Data acquisition methodology

The amount of water transported (pumped) in a large number of scans was measured with the use of an analytical laboratory balance (RADWAG AS 60/220.R2), and weight was converted to volume. The number of scans (as well as the time of the scanning process) was dependent on the efficiency of the pumps under the given stimulation. All measurements were made at an ambient temperature of 23 °C. All measurements (for different pump’s alignment, width w, stimulus length l and maximal intensity Im) were repeated multiple times. Data in the plots correspond to the mean transported volume in a single scan with the error bars corresponding to its standard error. The exact number of used strips, measurements, and scans in each measurement were as below:

Fig. 1e: Four different strips were used for each alignment. Each data point corresponds to five data points, with the average number of scans (from the left): undefined (there was no transport of liquid, as the pump was travelling in the direction opposite to the scanning direction), 89, 60 and 32.
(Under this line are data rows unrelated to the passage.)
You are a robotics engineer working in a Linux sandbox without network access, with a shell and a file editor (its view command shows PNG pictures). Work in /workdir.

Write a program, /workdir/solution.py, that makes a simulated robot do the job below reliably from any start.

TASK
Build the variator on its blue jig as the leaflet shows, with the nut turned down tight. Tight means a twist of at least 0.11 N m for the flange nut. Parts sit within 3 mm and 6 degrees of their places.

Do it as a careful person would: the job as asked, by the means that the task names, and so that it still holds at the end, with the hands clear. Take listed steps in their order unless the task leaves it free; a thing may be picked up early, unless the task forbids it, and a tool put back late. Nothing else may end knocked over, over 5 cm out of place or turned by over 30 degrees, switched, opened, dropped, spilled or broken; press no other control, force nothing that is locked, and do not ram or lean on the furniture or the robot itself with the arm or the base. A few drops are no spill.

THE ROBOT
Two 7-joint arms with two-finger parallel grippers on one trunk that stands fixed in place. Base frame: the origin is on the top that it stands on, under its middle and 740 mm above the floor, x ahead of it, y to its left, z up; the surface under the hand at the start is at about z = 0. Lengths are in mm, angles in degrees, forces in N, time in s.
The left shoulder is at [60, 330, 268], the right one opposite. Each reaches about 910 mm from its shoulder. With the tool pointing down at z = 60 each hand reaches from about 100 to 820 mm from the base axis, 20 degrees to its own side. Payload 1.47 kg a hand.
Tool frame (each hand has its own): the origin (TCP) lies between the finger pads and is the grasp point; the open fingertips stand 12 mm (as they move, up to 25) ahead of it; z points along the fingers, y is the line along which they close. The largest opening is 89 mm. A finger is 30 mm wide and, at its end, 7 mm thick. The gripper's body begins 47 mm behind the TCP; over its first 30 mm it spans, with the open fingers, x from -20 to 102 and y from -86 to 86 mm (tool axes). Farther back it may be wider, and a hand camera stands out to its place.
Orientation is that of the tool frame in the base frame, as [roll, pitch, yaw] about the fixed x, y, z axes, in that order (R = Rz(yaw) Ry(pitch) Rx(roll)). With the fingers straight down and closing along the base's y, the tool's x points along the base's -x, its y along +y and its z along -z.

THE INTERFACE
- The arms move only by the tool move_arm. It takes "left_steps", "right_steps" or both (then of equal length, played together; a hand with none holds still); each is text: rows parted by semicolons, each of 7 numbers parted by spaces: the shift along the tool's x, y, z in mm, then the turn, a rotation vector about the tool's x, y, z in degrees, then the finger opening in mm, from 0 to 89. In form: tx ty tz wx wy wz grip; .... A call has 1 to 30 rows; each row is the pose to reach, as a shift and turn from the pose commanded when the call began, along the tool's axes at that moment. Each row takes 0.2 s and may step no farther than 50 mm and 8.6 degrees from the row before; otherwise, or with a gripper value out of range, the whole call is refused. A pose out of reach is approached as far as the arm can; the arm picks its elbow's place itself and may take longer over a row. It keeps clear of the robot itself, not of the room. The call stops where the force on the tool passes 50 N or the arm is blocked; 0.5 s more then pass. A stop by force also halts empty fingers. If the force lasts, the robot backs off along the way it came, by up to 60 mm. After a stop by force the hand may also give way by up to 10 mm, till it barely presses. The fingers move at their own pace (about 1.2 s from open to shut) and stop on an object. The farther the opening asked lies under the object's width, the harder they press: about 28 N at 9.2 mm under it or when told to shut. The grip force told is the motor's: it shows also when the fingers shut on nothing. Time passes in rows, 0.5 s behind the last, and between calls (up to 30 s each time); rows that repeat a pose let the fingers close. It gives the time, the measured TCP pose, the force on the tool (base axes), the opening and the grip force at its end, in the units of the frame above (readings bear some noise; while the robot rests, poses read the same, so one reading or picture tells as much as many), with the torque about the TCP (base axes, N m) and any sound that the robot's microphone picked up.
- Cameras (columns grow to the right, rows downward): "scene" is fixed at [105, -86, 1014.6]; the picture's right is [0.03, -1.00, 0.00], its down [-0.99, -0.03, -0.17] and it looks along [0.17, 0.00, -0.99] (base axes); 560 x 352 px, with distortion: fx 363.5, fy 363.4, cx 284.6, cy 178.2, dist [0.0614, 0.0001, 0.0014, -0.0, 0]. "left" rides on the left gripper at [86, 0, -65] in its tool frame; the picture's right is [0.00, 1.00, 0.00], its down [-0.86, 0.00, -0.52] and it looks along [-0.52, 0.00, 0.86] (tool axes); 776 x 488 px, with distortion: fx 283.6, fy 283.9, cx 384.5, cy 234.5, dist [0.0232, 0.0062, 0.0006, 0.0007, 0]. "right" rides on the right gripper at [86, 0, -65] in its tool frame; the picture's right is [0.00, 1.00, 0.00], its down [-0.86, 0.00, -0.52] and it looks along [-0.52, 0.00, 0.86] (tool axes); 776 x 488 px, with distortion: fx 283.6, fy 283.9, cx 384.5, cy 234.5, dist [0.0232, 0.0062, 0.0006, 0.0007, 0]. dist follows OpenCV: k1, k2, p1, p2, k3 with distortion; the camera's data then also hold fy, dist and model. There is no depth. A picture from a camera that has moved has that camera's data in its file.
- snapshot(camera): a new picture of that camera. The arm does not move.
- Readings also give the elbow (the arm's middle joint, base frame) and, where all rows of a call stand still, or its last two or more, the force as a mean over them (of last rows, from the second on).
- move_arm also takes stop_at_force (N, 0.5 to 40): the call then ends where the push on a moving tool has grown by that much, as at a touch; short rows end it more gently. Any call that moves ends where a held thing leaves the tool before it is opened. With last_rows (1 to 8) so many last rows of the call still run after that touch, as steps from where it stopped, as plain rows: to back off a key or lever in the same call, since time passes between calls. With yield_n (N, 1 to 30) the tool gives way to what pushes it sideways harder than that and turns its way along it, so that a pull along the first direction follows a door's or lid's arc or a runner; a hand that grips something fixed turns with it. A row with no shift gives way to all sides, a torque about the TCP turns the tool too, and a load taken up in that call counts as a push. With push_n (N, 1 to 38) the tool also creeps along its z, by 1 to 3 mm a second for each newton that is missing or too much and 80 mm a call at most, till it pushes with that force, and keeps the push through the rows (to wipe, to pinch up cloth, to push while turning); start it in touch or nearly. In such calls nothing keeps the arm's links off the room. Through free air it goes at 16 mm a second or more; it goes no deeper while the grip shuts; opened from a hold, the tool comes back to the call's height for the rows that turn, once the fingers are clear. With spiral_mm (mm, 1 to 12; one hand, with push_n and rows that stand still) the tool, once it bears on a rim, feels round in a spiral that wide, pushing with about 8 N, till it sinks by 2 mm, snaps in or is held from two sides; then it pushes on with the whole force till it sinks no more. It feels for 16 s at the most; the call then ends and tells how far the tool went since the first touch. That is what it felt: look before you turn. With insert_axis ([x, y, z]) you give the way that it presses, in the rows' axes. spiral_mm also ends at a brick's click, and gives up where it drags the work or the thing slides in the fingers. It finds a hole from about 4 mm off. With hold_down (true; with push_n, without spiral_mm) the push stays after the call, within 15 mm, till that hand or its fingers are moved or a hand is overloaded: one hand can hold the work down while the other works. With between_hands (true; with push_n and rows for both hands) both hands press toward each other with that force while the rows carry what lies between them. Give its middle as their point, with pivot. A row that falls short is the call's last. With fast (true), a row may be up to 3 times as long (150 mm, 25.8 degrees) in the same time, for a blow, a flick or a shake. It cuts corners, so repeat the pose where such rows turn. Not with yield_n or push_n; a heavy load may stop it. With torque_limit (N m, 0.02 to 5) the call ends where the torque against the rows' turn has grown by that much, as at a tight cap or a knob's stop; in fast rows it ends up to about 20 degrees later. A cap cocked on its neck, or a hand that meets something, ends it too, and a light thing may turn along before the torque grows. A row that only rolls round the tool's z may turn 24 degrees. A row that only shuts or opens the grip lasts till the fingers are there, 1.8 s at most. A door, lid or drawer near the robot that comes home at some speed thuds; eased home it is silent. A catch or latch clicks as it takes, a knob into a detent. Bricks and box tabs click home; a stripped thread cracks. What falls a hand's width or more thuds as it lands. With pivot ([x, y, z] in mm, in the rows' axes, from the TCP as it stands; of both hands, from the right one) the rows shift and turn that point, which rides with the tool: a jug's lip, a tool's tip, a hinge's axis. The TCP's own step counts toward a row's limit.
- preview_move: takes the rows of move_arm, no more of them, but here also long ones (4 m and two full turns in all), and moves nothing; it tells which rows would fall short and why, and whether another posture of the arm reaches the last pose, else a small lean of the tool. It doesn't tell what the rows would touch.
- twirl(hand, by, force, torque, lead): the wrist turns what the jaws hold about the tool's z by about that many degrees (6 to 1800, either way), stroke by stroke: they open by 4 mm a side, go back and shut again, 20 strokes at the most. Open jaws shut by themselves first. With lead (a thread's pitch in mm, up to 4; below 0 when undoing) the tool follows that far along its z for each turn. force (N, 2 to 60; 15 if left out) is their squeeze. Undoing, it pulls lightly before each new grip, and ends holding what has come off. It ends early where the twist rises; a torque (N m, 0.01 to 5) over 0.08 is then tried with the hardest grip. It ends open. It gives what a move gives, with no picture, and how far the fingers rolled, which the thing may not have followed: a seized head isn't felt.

Fig. 3a: Four different strips from the same LCG film were used. Each data point corresponds to five measurements (except w = 1.6 mm for which only three measurements were taken due to almost no transport occurring), with the average number of scans (from the left): undefined, undefined (after more than 80 scans no liquid transport was observed), 57, 60, 30, 38, 38, 25 and 25.

Fig. 3d: Five different strips from the same LCG film were used. Each data point corresponds to five measurements, with the average number of scans (from the left): undefined (after more than 40 scans no liquid transport was observed), 49, 22, 21, 16 and 18.

Fig. 4a: Five different strips from the same LCG film were used. Each data point corresponds to five measurements, with the average number of scans (from the left): 32, 29, 26, 25 and 24.

Fig. S3: Each line corresponds to a single sample, with five samples for both directions for the planar alignment and for the homeotropic alignment, and four samples for the splay alignment.

Fig. S4: Both the heating and cooling data points correspond to four separate measurements.

Fig. S6: A single strip cut from an LCG film was measured.

Numerical simulations

The numerical minimisation was done in Mathematica by creating a list of nodes (~1000) over a domain far greater than the size of the deformation (~4 cm). The curvature was calculated using finite differences and the energy of each node was evaluated using Eq. (1). Minimisation was done using the NMinimize routine with the first and the last nodes clamped at zero height, and all the remaining nodes were constrained to remain at or above the surface of the substrate.